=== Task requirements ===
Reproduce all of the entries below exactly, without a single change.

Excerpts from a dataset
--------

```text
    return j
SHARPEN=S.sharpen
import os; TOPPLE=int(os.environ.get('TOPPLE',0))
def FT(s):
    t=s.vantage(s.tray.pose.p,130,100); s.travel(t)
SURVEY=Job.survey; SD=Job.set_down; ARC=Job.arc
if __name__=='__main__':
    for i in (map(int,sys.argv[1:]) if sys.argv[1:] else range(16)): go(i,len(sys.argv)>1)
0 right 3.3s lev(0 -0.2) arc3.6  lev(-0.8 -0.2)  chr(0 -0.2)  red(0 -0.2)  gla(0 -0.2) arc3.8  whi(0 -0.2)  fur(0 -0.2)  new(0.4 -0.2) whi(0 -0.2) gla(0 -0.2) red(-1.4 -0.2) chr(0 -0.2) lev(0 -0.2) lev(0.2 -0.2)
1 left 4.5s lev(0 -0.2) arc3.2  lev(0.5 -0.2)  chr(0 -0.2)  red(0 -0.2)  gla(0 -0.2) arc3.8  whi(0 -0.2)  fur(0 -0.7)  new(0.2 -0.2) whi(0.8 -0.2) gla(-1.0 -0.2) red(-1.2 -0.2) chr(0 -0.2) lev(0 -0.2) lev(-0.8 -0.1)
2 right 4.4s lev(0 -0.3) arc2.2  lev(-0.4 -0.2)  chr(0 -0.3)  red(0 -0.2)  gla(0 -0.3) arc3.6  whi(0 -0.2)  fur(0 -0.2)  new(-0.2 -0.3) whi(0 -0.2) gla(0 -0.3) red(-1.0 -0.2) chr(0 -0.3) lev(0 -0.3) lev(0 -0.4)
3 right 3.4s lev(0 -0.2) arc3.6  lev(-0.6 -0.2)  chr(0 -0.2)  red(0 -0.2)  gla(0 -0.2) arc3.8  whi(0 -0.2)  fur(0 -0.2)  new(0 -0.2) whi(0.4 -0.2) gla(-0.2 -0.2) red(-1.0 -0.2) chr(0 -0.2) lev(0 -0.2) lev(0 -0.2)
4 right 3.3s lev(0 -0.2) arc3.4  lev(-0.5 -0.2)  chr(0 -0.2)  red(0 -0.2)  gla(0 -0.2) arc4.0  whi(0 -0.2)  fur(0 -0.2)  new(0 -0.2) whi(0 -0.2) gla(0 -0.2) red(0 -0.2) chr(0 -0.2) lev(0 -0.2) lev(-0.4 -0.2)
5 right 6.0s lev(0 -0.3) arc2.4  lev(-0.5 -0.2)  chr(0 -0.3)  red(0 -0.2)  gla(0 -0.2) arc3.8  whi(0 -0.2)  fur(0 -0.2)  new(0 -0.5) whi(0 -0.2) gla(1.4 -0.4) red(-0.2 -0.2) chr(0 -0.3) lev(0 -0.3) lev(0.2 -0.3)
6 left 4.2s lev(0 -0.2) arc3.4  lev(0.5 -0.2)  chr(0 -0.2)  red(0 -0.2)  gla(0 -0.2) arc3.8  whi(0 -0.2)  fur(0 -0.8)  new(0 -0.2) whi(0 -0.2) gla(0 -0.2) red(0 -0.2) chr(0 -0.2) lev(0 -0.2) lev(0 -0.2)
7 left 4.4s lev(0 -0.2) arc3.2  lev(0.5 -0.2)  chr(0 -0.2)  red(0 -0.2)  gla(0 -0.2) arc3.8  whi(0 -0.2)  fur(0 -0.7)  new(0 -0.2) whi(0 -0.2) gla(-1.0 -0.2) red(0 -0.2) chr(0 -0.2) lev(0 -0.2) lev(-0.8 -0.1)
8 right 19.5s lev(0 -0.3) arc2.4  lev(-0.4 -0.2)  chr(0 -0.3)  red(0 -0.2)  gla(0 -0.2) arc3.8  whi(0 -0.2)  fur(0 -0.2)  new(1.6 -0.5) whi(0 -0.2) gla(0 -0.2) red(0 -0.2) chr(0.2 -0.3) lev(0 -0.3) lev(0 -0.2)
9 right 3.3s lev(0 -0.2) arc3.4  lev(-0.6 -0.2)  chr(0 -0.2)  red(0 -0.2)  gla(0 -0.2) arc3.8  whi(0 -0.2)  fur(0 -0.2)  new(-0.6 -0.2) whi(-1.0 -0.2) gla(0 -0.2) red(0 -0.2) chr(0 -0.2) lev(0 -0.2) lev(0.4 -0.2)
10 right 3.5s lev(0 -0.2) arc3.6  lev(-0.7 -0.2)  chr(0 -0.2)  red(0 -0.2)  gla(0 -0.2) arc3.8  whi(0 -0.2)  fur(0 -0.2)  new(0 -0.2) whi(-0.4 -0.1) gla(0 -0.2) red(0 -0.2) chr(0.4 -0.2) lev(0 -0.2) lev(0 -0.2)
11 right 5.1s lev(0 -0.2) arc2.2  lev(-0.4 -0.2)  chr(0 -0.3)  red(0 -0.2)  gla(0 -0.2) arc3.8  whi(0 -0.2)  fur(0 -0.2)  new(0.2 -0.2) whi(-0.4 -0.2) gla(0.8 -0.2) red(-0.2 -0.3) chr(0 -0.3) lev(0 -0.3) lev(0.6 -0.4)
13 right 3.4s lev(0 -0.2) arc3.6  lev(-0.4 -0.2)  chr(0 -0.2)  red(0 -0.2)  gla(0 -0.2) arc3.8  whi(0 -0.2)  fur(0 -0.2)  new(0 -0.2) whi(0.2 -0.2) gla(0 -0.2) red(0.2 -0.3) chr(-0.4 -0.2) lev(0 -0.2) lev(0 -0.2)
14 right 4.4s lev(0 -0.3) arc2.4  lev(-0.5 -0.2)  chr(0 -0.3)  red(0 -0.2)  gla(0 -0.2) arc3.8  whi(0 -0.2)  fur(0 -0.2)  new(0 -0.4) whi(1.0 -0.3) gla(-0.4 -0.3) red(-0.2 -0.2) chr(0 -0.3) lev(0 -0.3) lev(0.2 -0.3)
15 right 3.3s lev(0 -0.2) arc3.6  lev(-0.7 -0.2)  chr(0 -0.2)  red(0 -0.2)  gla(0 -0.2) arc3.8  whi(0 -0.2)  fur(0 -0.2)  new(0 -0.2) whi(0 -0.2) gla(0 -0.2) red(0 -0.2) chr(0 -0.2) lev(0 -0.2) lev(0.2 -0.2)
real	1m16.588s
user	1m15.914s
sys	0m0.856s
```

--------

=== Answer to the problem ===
```text
    return j
SHARPEN=S.sharpen
import os; TOPPLE=int(os.environ.get('TOPPLE',0))
def FT(s):
    t=s.vantage(s.tray.pose.p,130,100); s.travel(t)
SURVEY=Job.survey; SD=Job.set_down; ARC=Job.arc
if __name__=='__main__':
    for i in (map(int,sys.argv[1:]) if sys.argv[1:] else range(16)): go(i,len(sys.argv)>1)
0 right 3.3s lev(0 -0.2) arc3.6  lev(-0.8 -0.2)  chr(0 -0.2)  red(0 -0.2)  gla(0 -0.2) arc3.8  whi(0 -0.2)  fur(0 -0.2)  new(0.4 -0.2) whi(0 -0.2) gla(0 -0.2) red(-1.4 -0.2) chr(0 -0.2) lev(0 -0.2) lev(0.2 -0.2)
1 left 4.5s lev(0 -0.2) arc3.2  lev(0.5 -0.2)  chr(0 -0.2)  red(0 -0.2)  gla(0 -0.2) arc3.8  whi(0 -0.2)  fur(0 -0.7)  new(0.2 -0.2) whi(0.8 -0.2) gla(-1.0 -0.2) red(-1.2 -0.2) chr(0 -0.2) lev(0 -0.2) lev(-0.8 -0.1)
2 right 4.4s lev(0 -0.3) arc2.2  lev(-0.4 -0.2)  chr(0 -0.3)  red(0 -0.2)  gla(0 -0.3) arc3.6  whi(0 -0.2)  fur(0 -0.2)  new(-0.2 -0.3) whi(0 -0.2) gla(0 -0.3) red(-1.0 -0.2) chr(0 -0.3) lev(0 -0.3) lev(0 -0.4)
3 right 3.4s lev(0 -0.2) arc3.6  lev(-0.6 -0.2)  chr(0 -0.2)  red(0 -0.2)  gla(0 -0.2) arc3.8  whi(0 -0.2)  fur(0 -0.2)  new(0 -0.2) whi(0.4 -0.2) gla(-0.2 -0.2) red(-1.0 -0.2) chr(0 -0.2) lev(0 -0.2) lev(0 -0.2)
4 right 3.3s lev(0 -0.2) arc3.4  lev(-0.5 -0.2)  chr(0 -0.2)  red(0 -0.2)  gla(0 -0.2) arc4.0  whi(0 -0.2)  fur(0 -0.2)  new(0 -0.2) whi(0 -0.2) gla(0 -0.2) red(0 -0.2) chr(0 -0.2) lev(0 -0.2) lev(-0.4 -0.2)
5 right 6.0s lev(0 -0.3) arc2.4  lev(-0.5 -0.2)  chr(0 -0.3)  red(0 -0.2)  gla(0 -0.2) arc3.8  whi(0 -0.2)  fur(0 -0.2)  new(0 -0.5) whi(0 -0.2) gla(1.4 -0.4) red(-0.2 -0.2) chr(0 -0.3) lev(0 -0.3) lev(0.2 -0.3)
6 left 4.2s lev(0 -0.2) arc3.4  lev(0.5 -0.2)  chr(0 -0.2)  red(0 -0.2)  gla(0 -0.2) arc3.8  whi(0 -0.2)  fur(0 -0.8)  new(0 -0.2) whi(0 -0.2) gla(0 -0.2) red(0 -0.2) chr(0 -0.2) lev(0 -0.2) lev(0 -0.2)
7 left 4.4s lev(0 -0.2) arc3.2  lev(0.5 -0.2)  chr(0 -0.2)  red(0 -0.2)  gla(0 -0.2) arc3.8  whi(0 -0.2)  fur(0 -0.7)  new(0 -0.2) whi(0 -0.2) gla(-1.0 -0.2) red(0 -0.2) chr(0 -0.2) lev(0 -0.2) lev(-0.8 -0.1)
8 right 19.5s lev(0 -0.3) arc2.4  lev(-0.4 -0.2)  chr(0 -0.3)  red(0 -0.2)  gla(0 -0.2) arc3.8  whi(0 -0.2)  fur(0 -0.2)  new(1.6 -0.5) whi(0 -0.2) gla(0 -0.2) red(0 -0.2) chr(0.2 -0.3) lev(0 -0.3) lev(0 -0.2)
9 right 3.3s lev(0 -0.2) arc3.4  lev(-0.6 -0.2)  chr(0 -0.2)  red(0 -0.2)  gla(0 -0.2) arc3.8  whi(0 -0.2)  fur(0 -0.2)  new(-0.6 -0.2) whi(-1.0 -0.2) gla(0 -0.2) red(0 -0.2) chr(0 -0.2) lev(0 -0.2) lev(0.4 -0.2)
10 right 3.5s lev(0 -0.2) arc3.6  lev(-0.7 -0.2)  chr(0 -0.2)  red(0 -0.2)  gla(0 -0.2) arc3.8  whi(0 -0.2)  fur(0 -0.2)  new(0 -0.2) whi(-0.4 -0.1) gla(0 -0.2) red(0 -0.2) chr(0.4 -0.2) lev(0 -0.2) lev(0 -0.2)
11 right 5.1s lev(0 -0.2) arc2.2  lev(-0.4 -0.2)  chr(0 -0.3)  red(0 -0.2)  gla(0 -0.2) arc3.8  whi(0 -0.2)  fur(0 -0.2)  new(0.2 -0.2) whi(-0.4 -0.2) gla(0.8 -0.2) red(-0.2 -0.3) chr(0 -0.3) lev(0 -0.3) lev(0.6 -0.4)
13 right 3.4s lev(0 -0.2) arc3.6  lev(-0.4 -0.2)  chr(0 -0.2)  red(0 -0.2)  gla(0 -0.2) arc3.8  whi(0 -0.2)  fur(0 -0.2)  new(0 -0.2) whi(0.2 -0.2) gla(0 -0.2) red(0.2 -0.3) chr(-0.4 -0.2) lev(0 -0.2) lev(0 -0.2)
14 right 4.4s lev(0 -0.3) arc2.4  lev(-0.5 -0.2)  chr(0 -0.3)  red(0 -0.2)  gla(0 -0.2) arc3.8  whi(0 -0.2)  fur(0 -0.2)  new(0 -0.4) whi(1.0 -0.3) gla(-0.4 -0.3) red(-0.2 -0.2) chr(0 -0.3) lev(0 -0.3) lev(0.2 -0.3)
15 right 3.3s lev(0 -0.2) arc3.6  lev(-0.7 -0.2)  chr(0 -0.2)  red(0 -0.2)  gla(0 -0.2) arc3.8  whi(0 -0.2)  fur(0 -0.2)  new(0 -0.2) whi(0 -0.2) gla(0 -0.2) red(0 -0.2) chr(0 -0.2) lev(0 -0.2) lev(0.2 -0.2)
real	1m16.588s
user	1m15.914s
sys	0m0.856s
```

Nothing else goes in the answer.